Some system files needed to be renamed. I don't think it's worth experimenting with your system these days. Someday this code will be rewritten  :biggrin:
Title: Re: TextView
Post by: fearless on September 02, 2021, 02:25:26 AM
Came across this font with glyphs - Segoe MDL2: https://docs.microsoft.com/en-us/windows/apps/design/style/segoe-ui-symbol-font

Only reference download I found is this: https://github.com/MicrosoftDocs/windows-uwp/issues/2320:


https://aka.ms/SegoeFonts - but appears to be an older version?
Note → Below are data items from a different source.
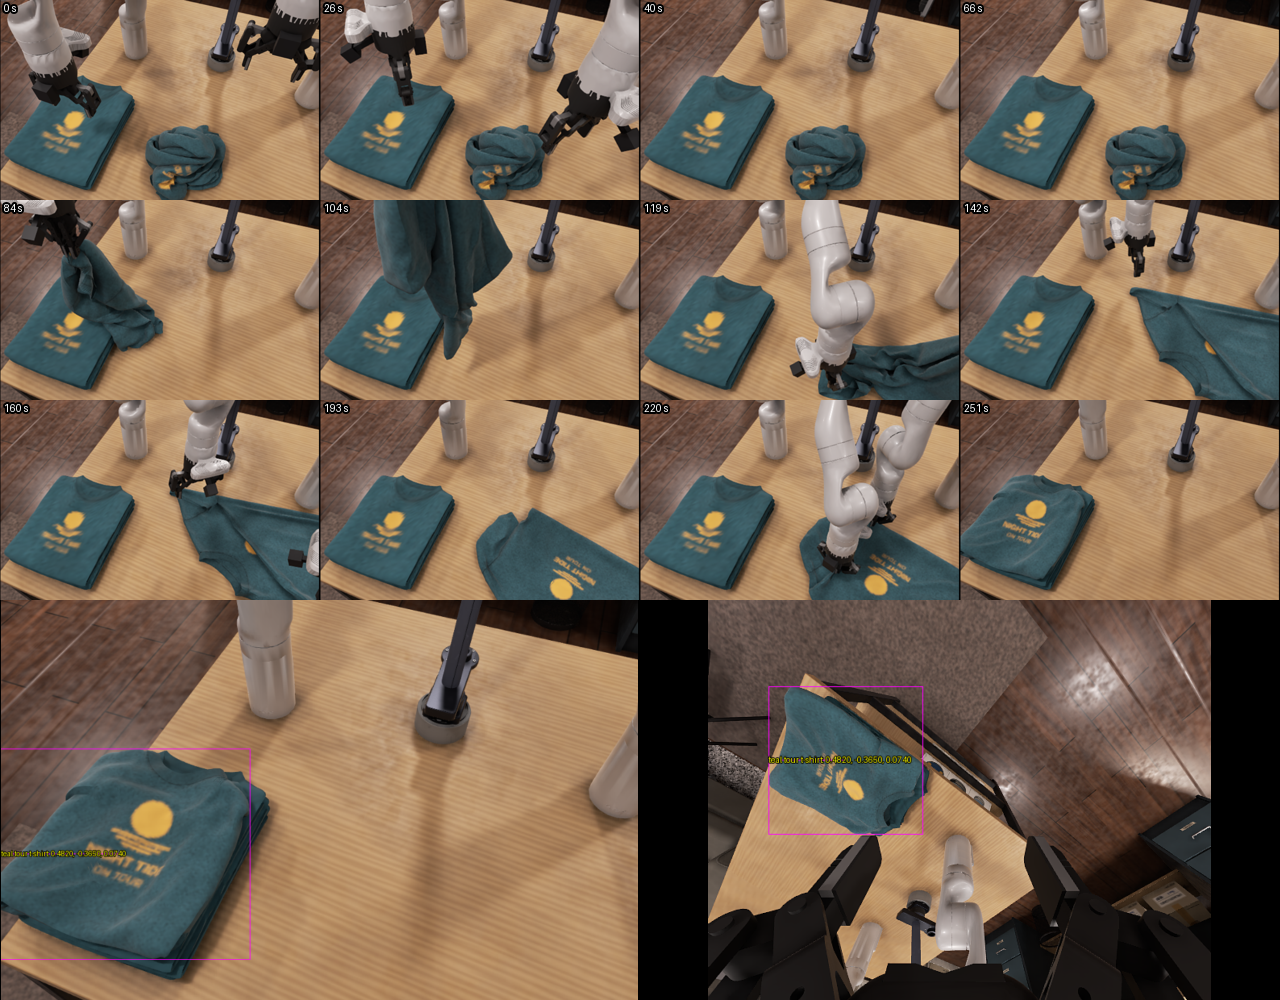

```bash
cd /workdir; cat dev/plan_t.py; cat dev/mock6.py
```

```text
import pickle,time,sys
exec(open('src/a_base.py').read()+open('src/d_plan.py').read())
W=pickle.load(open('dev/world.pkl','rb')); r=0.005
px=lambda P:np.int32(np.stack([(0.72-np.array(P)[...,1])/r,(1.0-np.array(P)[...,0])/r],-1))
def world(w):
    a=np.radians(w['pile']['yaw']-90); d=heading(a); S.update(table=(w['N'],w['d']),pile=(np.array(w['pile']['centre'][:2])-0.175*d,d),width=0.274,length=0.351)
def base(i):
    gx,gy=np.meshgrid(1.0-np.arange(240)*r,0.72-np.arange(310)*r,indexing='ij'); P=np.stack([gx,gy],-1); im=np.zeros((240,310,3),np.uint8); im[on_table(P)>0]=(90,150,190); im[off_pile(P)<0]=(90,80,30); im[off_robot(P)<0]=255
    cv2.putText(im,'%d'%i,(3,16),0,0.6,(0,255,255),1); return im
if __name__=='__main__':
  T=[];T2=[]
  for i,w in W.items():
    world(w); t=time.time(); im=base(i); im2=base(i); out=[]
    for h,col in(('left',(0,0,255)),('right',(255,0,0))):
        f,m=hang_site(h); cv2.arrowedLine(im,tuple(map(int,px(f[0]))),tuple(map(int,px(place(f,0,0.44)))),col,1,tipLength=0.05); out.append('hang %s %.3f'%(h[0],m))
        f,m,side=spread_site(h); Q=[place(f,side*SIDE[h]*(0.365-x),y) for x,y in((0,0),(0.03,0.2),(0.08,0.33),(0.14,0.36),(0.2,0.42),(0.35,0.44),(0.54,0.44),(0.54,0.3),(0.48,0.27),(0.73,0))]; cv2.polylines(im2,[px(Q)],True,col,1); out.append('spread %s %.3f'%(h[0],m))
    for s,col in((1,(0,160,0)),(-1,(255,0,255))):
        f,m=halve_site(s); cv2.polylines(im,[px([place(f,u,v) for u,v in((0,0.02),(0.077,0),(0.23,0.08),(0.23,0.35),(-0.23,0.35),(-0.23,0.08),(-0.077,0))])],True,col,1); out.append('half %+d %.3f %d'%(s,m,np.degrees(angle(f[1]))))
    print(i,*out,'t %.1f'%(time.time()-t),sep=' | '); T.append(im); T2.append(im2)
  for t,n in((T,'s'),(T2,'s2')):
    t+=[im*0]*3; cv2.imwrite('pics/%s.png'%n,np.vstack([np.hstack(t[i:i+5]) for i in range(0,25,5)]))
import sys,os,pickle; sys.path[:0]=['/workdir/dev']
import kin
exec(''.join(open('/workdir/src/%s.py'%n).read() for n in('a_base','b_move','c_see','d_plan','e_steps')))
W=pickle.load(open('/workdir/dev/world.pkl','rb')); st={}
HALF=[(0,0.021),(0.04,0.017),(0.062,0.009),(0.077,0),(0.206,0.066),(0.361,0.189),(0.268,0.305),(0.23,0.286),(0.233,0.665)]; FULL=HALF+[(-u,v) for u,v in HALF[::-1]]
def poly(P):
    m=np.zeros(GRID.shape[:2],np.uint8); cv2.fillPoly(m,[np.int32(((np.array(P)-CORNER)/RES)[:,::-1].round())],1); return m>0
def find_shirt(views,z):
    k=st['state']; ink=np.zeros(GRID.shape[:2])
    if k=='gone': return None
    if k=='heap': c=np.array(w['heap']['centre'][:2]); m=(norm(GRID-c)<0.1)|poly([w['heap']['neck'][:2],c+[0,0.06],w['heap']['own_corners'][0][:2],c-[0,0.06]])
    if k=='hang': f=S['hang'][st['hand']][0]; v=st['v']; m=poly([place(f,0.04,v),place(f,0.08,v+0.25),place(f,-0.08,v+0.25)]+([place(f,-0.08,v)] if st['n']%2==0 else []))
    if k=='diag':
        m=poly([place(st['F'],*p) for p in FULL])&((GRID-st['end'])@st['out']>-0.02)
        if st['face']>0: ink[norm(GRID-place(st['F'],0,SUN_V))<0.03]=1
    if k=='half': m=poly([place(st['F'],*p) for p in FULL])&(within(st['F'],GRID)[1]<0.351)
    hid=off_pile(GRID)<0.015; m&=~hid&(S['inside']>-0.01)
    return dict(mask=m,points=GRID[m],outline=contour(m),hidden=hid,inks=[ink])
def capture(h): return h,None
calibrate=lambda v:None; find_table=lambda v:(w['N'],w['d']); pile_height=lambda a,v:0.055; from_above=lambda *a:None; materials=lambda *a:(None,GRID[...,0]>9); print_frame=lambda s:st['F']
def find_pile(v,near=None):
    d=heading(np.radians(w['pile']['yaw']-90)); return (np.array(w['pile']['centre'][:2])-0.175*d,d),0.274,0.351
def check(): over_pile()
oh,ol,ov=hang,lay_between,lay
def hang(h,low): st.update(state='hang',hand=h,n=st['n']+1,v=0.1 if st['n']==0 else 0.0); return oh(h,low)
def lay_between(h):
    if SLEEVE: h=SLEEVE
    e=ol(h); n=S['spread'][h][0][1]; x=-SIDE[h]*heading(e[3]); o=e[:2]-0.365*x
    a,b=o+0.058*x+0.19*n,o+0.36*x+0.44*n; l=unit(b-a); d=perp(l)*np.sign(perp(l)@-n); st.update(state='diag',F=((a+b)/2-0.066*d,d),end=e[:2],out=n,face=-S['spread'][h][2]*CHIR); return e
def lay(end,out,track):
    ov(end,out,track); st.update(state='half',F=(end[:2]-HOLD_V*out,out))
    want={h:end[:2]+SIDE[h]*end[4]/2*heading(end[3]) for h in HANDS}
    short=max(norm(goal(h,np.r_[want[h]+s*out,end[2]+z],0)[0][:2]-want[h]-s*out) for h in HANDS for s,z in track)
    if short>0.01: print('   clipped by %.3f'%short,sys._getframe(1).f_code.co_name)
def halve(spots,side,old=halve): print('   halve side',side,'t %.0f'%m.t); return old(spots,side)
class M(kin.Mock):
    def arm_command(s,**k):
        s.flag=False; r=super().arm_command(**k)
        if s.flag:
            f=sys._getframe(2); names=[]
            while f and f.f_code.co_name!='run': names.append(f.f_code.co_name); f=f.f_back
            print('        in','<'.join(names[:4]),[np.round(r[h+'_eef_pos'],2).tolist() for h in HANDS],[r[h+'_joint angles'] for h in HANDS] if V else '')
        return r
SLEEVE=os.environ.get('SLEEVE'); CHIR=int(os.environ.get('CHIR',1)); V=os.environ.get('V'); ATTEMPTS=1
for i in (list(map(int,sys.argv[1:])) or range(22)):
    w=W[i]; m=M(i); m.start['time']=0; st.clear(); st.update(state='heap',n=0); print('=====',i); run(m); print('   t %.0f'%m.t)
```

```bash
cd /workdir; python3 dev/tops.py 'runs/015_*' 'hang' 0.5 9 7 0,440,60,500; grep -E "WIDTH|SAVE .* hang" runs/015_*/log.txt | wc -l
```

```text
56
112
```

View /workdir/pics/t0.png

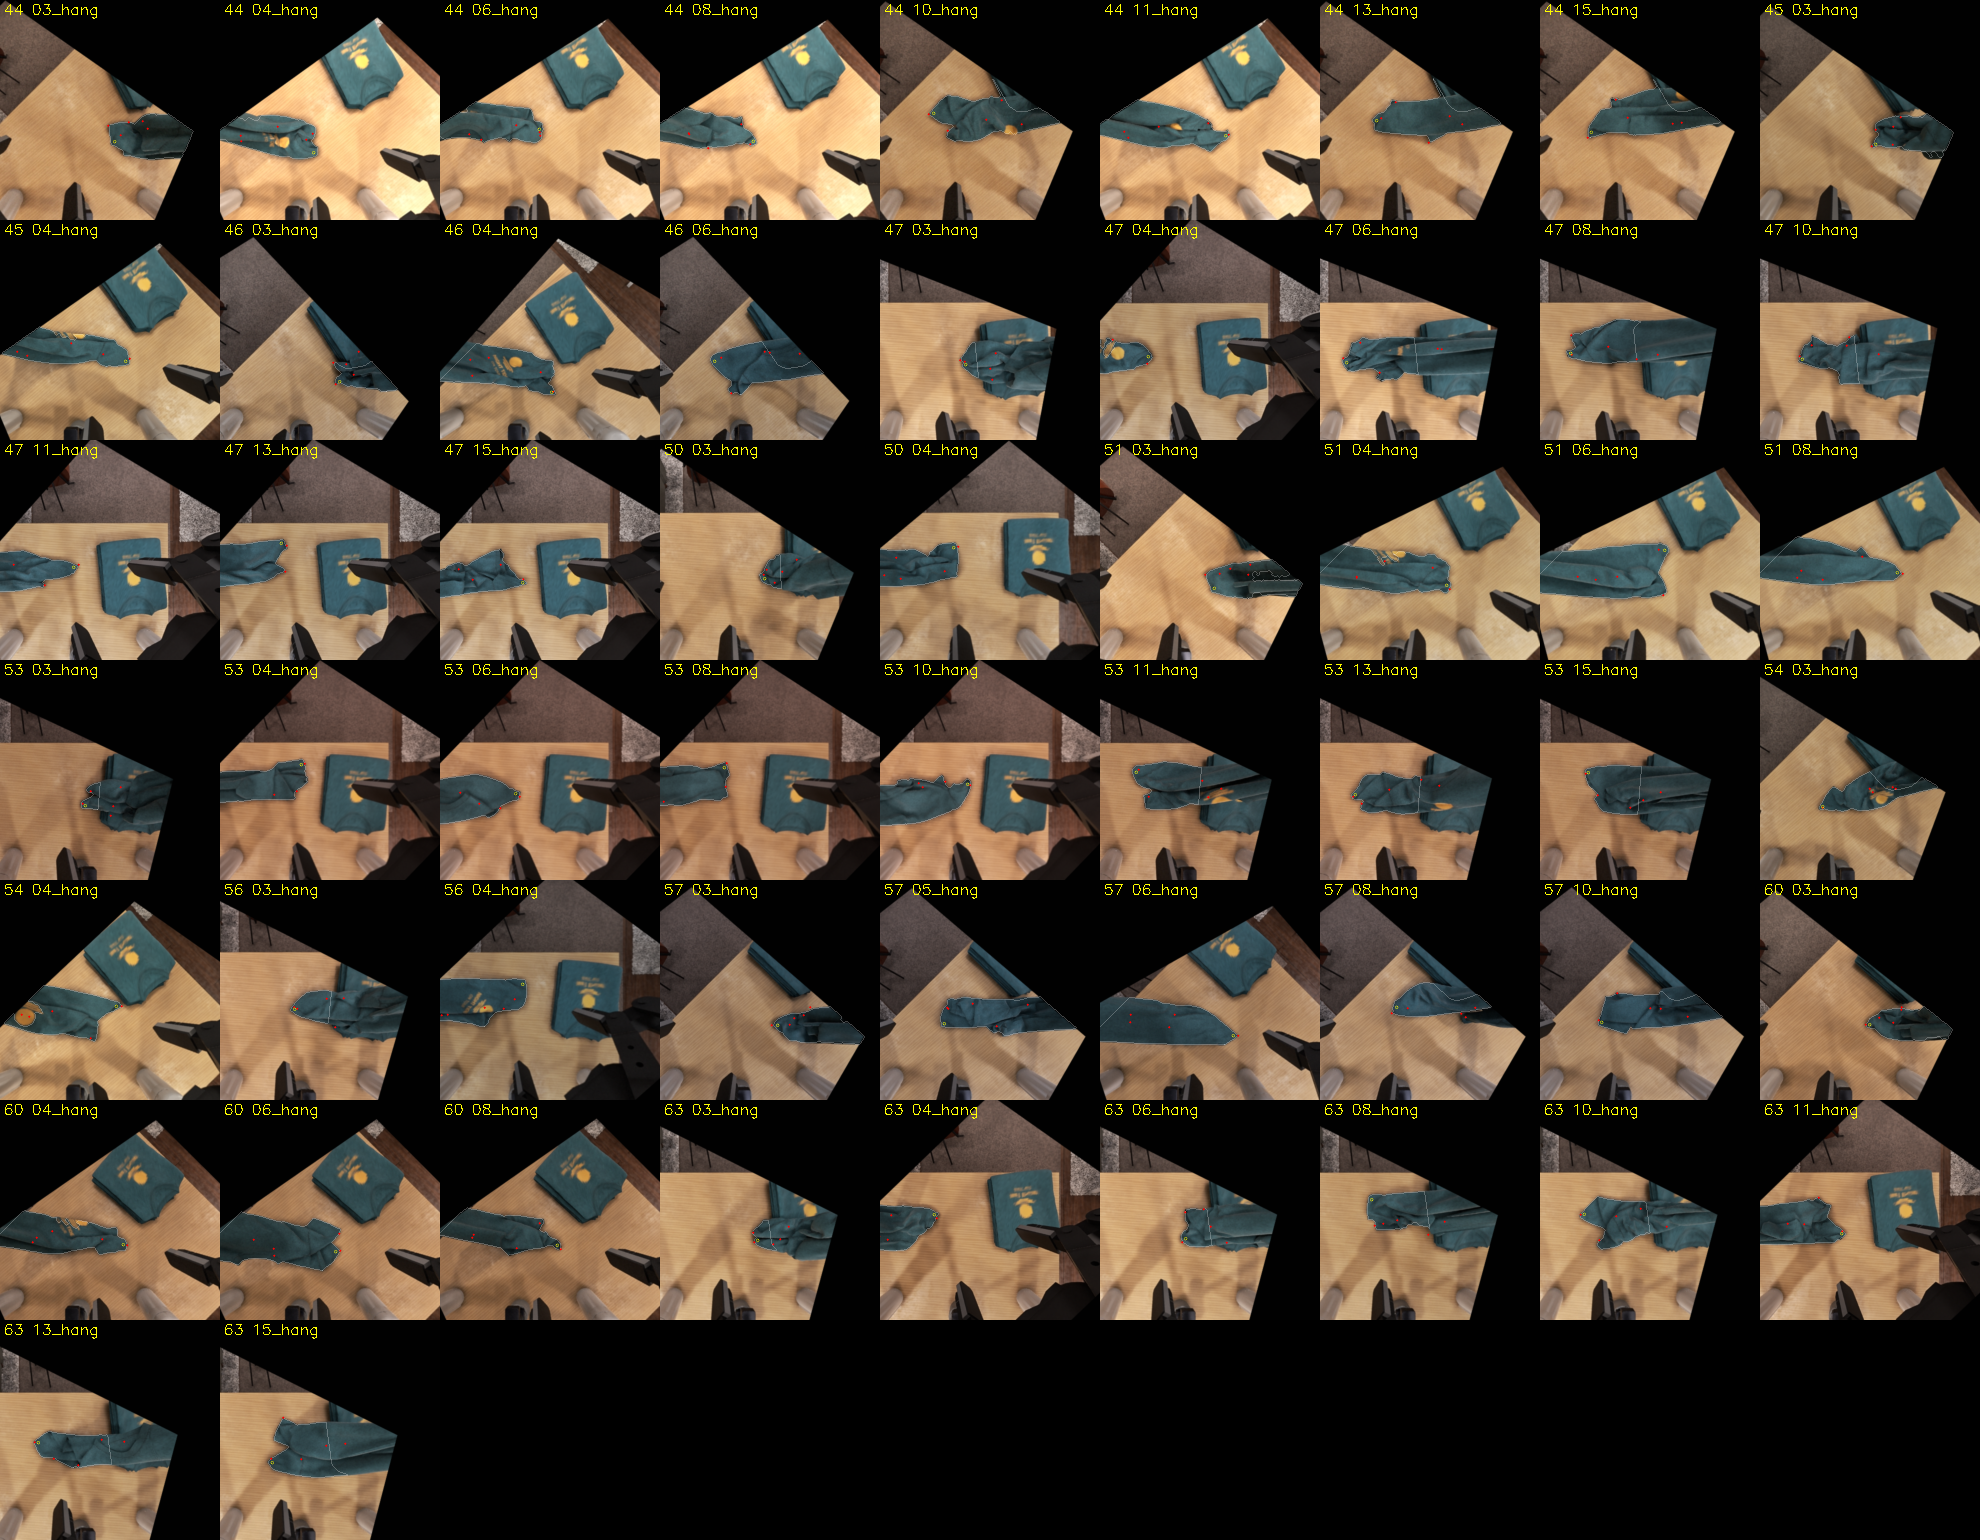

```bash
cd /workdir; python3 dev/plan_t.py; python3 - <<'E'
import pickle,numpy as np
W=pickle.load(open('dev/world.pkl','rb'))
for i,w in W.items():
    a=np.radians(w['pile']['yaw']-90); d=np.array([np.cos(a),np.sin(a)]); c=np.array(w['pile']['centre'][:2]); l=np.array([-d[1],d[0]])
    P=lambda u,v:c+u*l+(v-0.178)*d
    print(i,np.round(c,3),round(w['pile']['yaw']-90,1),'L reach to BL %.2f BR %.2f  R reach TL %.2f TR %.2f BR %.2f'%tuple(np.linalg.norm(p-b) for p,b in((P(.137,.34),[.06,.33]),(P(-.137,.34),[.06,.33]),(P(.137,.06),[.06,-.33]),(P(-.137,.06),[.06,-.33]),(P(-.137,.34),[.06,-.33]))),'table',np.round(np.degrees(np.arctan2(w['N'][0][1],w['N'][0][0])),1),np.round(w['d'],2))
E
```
On Windows 10 it should be already installed, which you can check by viewing character map

It has glyphs for checkbox etc so could be useful. Also could include the font as a resource or as binary in a distribution and load font from memory/resource

Title: Re: TextView
Post by: Biterider on September 02, 2021, 03:54:31 AM
Hi fearless
Good catch. It is a very useful font, especially the fixed width allows the construction of many things, like the coloring described by MS in the link you provided.
It also has many advantages for the TextView control.  :cool:

Thanks for pointing it out.

Biterider
Title: Re: TextView
Post by: fearless on September 02, 2021, 06:00:40 AM
Yeh was looking at something similar for maybe use in some of the Modern UI stuff, maybe the caption bar and checkbox controls.
Also come across these fonts that have a lot of glyphs that could be useful as well:

https://github.com/Remix-Design/RemixIcon
https://github.com/icons8/line-awesome
Title: Re: TextView
Post by: fearless on September 04, 2021, 09:06:18 AM
Also came across this version that is not restricted license wise compared to Microsoft's Segoe UI and Segoe MDL2 assets - so is free to redistribute:

Has comparable assets to the Segoe MDL2 font and comes as a TTF. One version with popular web brands and the other without those brands.